Frequently Asked Questions

  1. What are the primary side effects associated with VIADUR? Common side effects include changes in menstrual bleeding patterns (e.g., spotting, irregular bleeding), abdominal pain, pelvic pain, ovarian cysts, and breast tenderness. Systemic levonorgestrel side effects are generally infrequent due to low absorption levels.

  2. How does VIADUR's duration of use compare to other hormonal IUDs? VIADUR is indicated for up to five years of use for abnormal uterine bleeding. This duration is comparable to some other levonorgestrel-releasing IUDs like Mirena, though specific indications and durations can vary among devices.

  3. Can VIADUR be used for contraception in addition to treating abnormal uterine bleeding? While VIADUR contains levonorgestrel, a progestin used in contraceptive IUDs, its primary approved indication is for the treatment of abnormal uterine bleeding associated with uterine fibroids. Some healthcare providers may use it off-label for contraception, but this is not its formally recognized indication.

  4. What is the mechanism of action of VIADUR in reducing abnormal uterine bleeding? VIADUR releases levonorgestrel directly into the uterus. Levonorgestrel thins the uterine lining (endometrium), reduces the proliferation of endometrial tissue, and may also thicken cervical mucus, thereby decreasing menstrual blood flow and reducing fibroid-related bleeding.

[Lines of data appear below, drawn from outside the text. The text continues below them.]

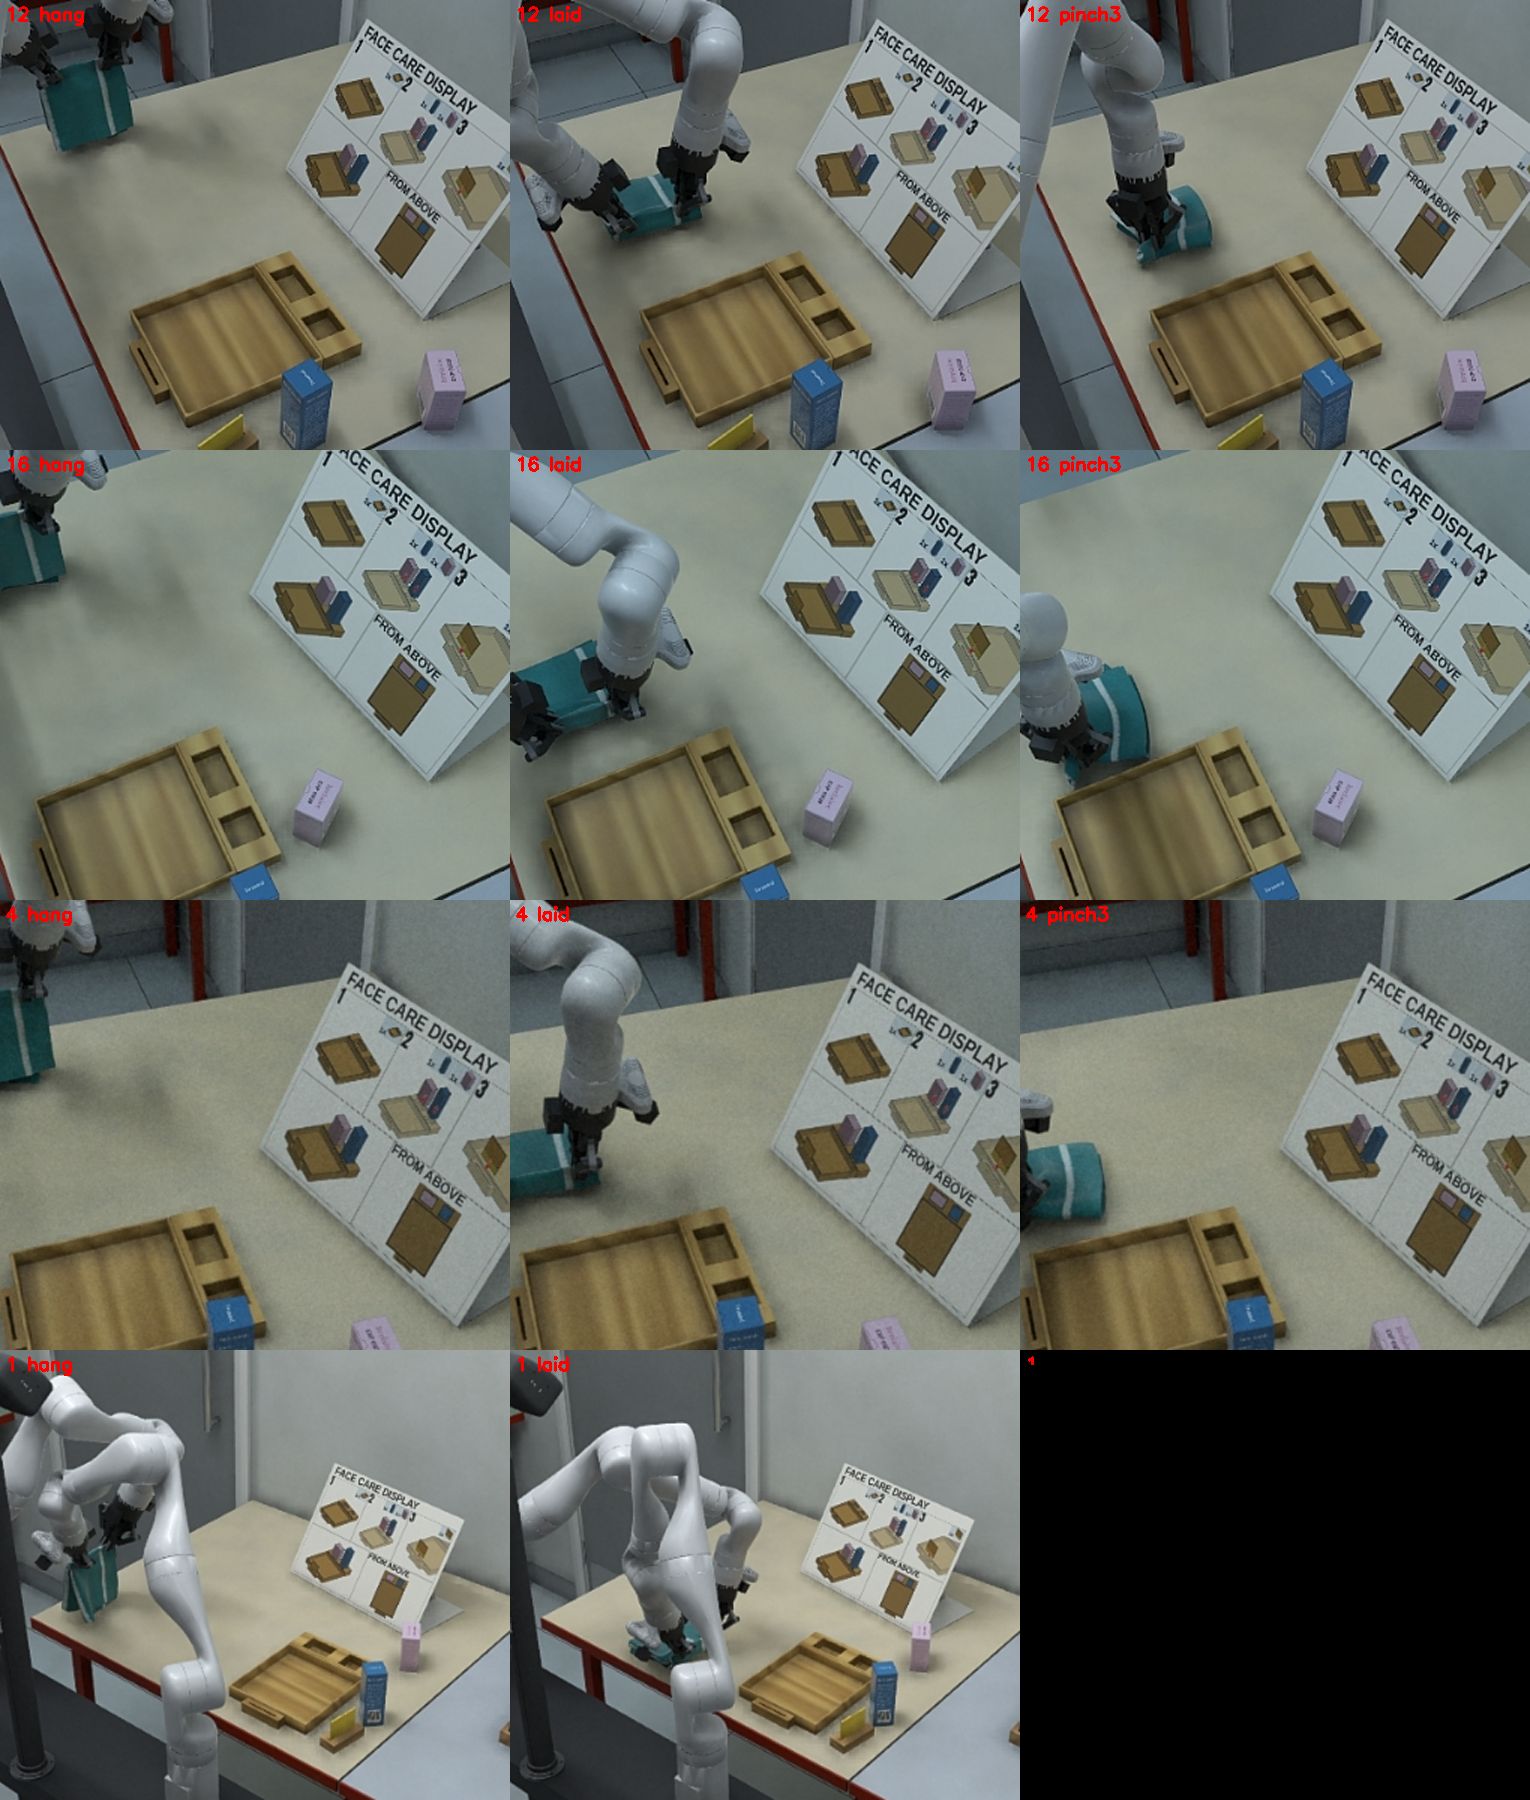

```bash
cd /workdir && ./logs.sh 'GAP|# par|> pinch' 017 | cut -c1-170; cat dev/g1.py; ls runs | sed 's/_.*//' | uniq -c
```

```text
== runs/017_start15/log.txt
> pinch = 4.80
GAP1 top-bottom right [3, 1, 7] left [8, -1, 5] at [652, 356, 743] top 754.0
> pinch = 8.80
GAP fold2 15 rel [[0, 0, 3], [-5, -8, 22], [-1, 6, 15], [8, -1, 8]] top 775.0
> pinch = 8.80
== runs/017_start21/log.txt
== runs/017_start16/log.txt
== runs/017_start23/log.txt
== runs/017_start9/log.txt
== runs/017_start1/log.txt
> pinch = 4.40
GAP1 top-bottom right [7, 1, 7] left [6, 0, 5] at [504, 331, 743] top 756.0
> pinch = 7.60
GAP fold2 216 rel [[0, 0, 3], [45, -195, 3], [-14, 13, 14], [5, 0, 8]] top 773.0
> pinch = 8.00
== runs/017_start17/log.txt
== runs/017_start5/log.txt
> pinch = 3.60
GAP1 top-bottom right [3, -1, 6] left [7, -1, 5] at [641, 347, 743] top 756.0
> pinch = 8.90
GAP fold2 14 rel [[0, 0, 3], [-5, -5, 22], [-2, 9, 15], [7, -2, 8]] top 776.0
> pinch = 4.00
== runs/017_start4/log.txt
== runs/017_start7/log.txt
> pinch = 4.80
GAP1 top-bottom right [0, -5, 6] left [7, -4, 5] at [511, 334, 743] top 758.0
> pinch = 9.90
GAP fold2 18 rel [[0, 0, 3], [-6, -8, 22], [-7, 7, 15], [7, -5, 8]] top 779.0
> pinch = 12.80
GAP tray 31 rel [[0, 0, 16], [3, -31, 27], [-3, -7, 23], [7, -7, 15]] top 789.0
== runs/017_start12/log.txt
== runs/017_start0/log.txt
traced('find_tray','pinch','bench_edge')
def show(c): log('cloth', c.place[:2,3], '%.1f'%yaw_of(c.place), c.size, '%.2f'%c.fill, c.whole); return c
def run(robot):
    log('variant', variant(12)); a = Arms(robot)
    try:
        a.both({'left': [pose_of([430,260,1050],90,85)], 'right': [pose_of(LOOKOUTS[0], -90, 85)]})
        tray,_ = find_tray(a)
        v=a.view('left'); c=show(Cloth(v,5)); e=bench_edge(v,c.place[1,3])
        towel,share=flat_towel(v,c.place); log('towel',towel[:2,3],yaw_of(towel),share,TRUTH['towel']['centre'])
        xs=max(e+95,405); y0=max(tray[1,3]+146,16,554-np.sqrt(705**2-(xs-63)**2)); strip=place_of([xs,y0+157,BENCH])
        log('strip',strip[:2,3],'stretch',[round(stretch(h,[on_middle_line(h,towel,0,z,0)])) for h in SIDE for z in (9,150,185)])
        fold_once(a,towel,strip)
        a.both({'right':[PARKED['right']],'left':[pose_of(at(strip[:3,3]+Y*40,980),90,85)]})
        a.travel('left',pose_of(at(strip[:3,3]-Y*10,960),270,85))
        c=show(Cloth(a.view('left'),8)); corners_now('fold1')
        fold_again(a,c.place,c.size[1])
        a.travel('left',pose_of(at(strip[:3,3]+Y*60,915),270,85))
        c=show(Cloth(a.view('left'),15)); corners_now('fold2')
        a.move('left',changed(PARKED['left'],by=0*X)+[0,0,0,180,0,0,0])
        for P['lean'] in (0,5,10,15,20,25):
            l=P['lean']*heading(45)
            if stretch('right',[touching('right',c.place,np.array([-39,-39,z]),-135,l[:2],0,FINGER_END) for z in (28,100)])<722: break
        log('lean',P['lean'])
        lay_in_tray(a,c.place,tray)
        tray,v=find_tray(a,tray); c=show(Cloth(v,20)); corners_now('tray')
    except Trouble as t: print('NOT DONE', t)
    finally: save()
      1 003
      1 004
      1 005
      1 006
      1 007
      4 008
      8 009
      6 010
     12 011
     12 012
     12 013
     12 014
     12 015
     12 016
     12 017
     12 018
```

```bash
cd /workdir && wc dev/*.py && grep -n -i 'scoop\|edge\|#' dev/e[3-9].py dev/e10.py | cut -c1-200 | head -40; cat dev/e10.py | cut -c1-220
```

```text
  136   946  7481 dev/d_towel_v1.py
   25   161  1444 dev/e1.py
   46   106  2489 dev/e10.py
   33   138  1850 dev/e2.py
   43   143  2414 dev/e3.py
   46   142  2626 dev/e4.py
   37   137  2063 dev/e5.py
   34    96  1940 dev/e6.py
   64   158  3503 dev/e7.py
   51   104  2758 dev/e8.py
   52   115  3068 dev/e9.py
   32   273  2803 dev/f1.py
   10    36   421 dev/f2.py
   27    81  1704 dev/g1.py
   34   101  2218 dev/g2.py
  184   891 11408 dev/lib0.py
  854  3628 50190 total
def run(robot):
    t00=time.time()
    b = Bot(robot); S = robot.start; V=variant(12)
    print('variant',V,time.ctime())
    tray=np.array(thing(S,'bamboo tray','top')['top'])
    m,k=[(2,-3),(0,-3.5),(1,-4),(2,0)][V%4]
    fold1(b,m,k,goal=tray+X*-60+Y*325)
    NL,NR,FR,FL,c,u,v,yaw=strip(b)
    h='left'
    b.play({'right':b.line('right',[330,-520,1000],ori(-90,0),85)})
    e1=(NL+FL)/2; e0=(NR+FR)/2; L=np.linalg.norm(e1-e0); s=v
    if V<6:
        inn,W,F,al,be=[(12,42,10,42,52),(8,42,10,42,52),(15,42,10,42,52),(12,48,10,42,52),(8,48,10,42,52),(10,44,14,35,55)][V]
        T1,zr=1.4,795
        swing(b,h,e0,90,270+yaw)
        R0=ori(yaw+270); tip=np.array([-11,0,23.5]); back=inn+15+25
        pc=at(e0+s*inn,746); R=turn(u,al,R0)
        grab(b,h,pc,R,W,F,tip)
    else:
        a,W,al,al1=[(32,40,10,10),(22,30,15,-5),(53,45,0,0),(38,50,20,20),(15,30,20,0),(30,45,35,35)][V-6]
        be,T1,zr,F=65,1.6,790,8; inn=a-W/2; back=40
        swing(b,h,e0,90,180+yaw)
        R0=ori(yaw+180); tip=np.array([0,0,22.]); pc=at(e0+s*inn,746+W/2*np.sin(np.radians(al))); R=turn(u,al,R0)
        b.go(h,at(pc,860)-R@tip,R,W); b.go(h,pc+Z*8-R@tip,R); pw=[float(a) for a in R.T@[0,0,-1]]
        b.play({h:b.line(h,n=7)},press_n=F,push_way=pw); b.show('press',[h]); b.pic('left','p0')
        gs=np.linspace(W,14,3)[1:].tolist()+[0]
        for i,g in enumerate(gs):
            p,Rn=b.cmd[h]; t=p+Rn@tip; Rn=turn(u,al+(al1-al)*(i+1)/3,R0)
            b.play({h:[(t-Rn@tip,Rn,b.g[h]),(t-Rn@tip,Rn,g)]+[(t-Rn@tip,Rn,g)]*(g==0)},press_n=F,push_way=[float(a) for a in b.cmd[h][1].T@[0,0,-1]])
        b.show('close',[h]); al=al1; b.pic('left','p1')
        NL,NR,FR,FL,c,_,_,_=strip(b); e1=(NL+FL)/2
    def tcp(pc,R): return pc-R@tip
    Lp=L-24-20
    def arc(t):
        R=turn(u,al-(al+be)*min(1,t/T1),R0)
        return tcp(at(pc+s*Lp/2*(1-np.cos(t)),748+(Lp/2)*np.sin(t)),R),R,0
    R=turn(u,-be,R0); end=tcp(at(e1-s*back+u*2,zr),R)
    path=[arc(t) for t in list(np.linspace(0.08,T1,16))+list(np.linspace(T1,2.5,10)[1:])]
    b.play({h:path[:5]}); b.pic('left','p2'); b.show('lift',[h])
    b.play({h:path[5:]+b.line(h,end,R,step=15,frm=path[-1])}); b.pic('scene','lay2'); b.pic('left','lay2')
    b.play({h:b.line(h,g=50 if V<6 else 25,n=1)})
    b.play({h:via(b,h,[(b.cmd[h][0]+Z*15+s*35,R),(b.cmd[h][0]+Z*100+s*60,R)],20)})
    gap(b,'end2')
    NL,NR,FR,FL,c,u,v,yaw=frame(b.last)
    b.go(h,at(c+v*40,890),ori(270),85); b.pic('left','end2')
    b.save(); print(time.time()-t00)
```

  5. Are there any contraindications for using VIADUR? Contraindications include known or suspected pregnancy, current pelvic inflammatory disease, conditions that increase susceptibility to pelvic infection, certain types of uterine or cervical abnormalities, and known hypersensitivity to levonorgestrel or any component of the device.

Citations

[1] Sonek, J. D., Sergent, K. L., Dildy, G. A., Bradley, L. D., Levy, B., & Archer, D. F. (2009). The levonorgestrel-releasing intrauterine system for the treatment of abnormal uterine bleeding in women with uterine fibroids. Obstetrics & Gynecology, 114(3), 586–594.

[2] Chen, Y., Li, X., Chen, W., Sun, J., Feng, W., Shi, J., & Li, X. (2018). Effectiveness and Safety of Levonorgestrel-Releasing Intrauterine Device in Treating Abnormal Uterine Bleeding Associated with Uterine Fibroids: A Systematic Review and Meta-Analysis. Gynecologic and Obstetric Investigation, 83(5), 467–476.